Significant changes were also observed in both ankles. Increased plantarflexion was noted during heel strike and loading response, accompanied by reduced dorsiflexion at the beginning of mid-stance (MAS 0–23% GC, MD = −4.04, p < 0.001, CI = −6.8; −0.86, LAS 0–25% GC, MD = −3.16, p < 0.001, CI = −5.52; −0.57). During terminal stance, dorsiflexion increased, whereas plantarflexion decreased during pre-swing (MAS 47–65% GC, MD = 5.66, p < 0.001, CI = 0.74; 11.17, LAS 45–60% GC, MD = 5.46, p = 0.002, CI = 0.82; 11.15), and dorsiflexion was reduced throughout the swing phase (MAS 73–100%, MD = −2.4, p < 0.001, CI = −4.55; −0.54, LAS 69–89% GC, MD = −3.54, p < 0.001, CI = −5.95; −0.49) (Figure 3).

3.3. Kinetics

A significant reduction in plantarflexor was observed in both feet of the patients during terminal stance moment (MAS 39–44% GC, MD = −149.65, p = 0.018, CI = −259.35; −48.25, LAS 41–48% GC, MD = −191.81, p = 0.008, CI = −323.81; −57.31). Additionally, the first peak of the ground reaction force corresponding to loading response was reduced in both lower limbs of the patients (MAS 1–15% GC, MD = −16.86, p < 0.001, CI = −26.12; −0.72, LAS 9–16% GC, MD = −11.74, p = 0.001, CI = −19.68; −3.94) and in foot-off (MAS 54–59% GC, MD = 10.38, p = 0.015, CI = 0.41; 20.53, LAS 55–60% GC, MD = 11.88, p = 0.01, CI = 3.15; 22.38) (Figure 5).

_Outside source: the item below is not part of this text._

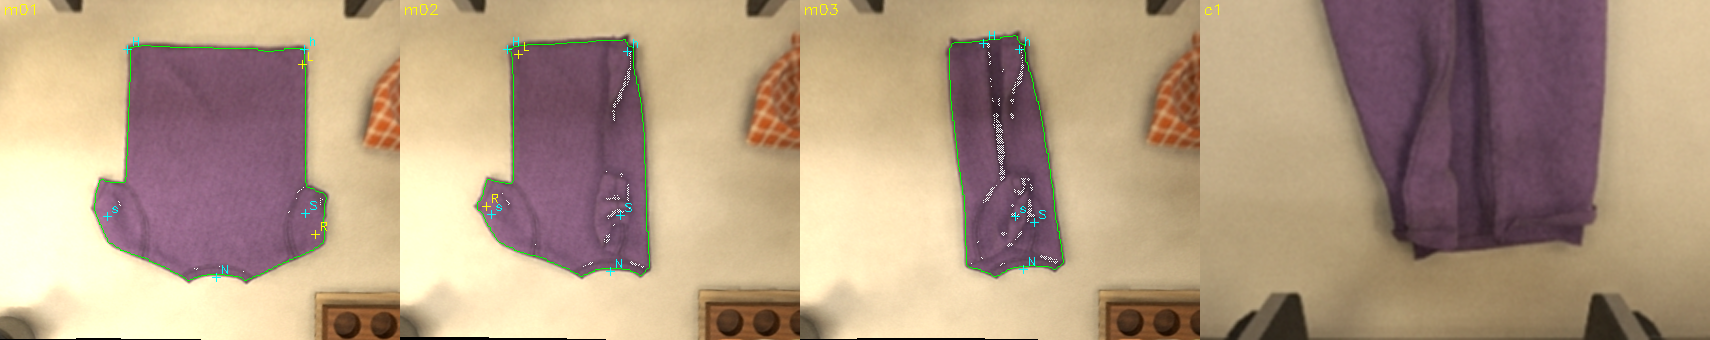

Figure 5. Kinetics. (a) Ankle internal moment, where positive values indicate an internal plantarflexion moment; (b) Ground reaction force (GRF), where positive values indicate upward force. The X-axis represents the normalized gait cycle percentage from 0 to 100, and the Y-axis represents the magnitude of the kinetic variable in standard units. The left panels compare the dominant side of the healthy controls (blue line) with the less affected side of the patients (red line), and the right panels compare the non-dominant side (blue line) with the more affected side (red line). The red and blue band indicates the standard deviation of the patients and healthy controls respectively. The gray band indicates the percentage of the gait cycle in which statistically significant differences between groups were observed.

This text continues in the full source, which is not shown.